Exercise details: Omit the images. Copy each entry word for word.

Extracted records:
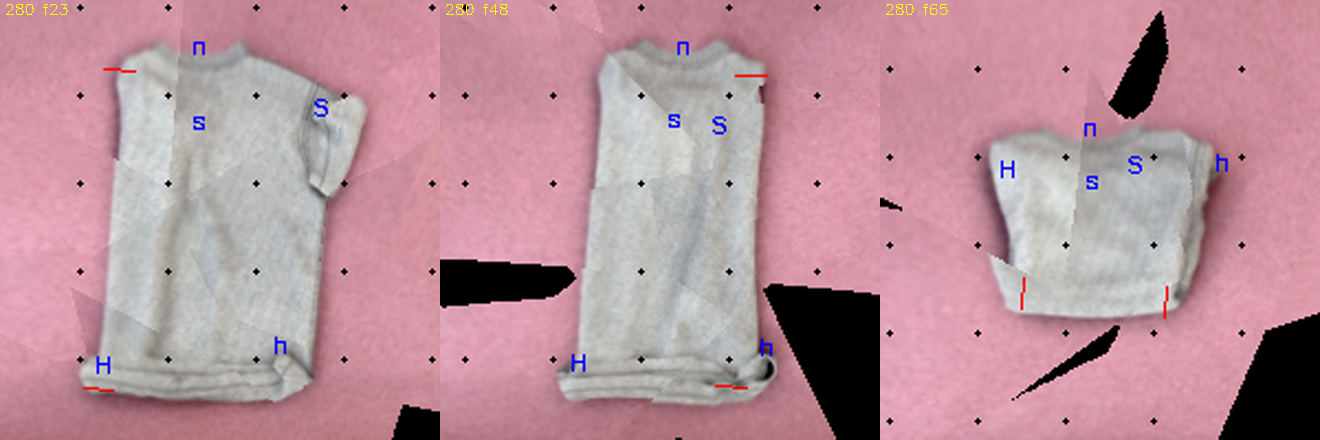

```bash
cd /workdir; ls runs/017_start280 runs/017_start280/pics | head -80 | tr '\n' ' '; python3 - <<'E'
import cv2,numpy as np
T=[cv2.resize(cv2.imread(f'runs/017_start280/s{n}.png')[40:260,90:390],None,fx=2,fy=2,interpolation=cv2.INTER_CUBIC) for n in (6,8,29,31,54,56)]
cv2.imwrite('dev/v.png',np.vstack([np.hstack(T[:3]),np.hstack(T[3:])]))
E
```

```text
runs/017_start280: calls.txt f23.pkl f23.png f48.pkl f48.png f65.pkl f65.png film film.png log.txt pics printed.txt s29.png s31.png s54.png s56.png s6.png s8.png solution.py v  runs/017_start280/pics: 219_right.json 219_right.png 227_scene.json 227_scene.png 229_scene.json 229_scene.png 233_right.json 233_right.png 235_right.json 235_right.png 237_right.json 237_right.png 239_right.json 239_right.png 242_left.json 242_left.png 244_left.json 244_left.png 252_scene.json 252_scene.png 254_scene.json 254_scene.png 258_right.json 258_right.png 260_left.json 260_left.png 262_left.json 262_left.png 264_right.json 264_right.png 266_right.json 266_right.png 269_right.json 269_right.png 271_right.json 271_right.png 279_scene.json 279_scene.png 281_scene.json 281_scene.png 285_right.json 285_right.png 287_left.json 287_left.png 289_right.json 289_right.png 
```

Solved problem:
```bash
cd /workdir; ls runs/017_start280 runs/017_start280/pics | head -80 | tr '\n' ' '; python3 - <<'E'
import cv2,numpy as np
T=[cv2.resize(cv2.imread(f'runs/017_start280/s{n}.png')[40:260,90:390],None,fx=2,fy=2,interpolation=cv2.INTER_CUBIC) for n in (6,8,29,31,54,56)]
cv2.imwrite('dev/v.png',np.vstack([np.hstack(T[:3]),np.hstack(T[3:])]))
E
```

```text
runs/017_start280: calls.txt f23.pkl f23.png f48.pkl f48.png f65.pkl f65.png film film.png log.txt pics printed.txt s29.png s31.png s54.png s56.png s6.png s8.png solution.py v  runs/017_start280/pics: 219_right.json 219_right.png 227_scene.json 227_scene.png 229_scene.json 229_scene.png 233_right.json 233_right.png 235_right.json 235_right.png 237_right.json 237_right.png 239_right.json 239_right.png 242_left.json 242_left.png 244_left.json 244_left.png 252_scene.json 252_scene.png 254_scene.json 254_scene.png 258_right.json 258_right.png 260_left.json 260_left.png 262_left.json 262_left.png 264_right.json 264_right.png 266_right.json 266_right.png 269_right.json 269_right.png 271_right.json 271_right.png 279_scene.json 279_scene.png 281_scene.json 281_scene.png 285_right.json 285_right.png 287_left.json 287_left.png 289_right.json 289_right.png 
```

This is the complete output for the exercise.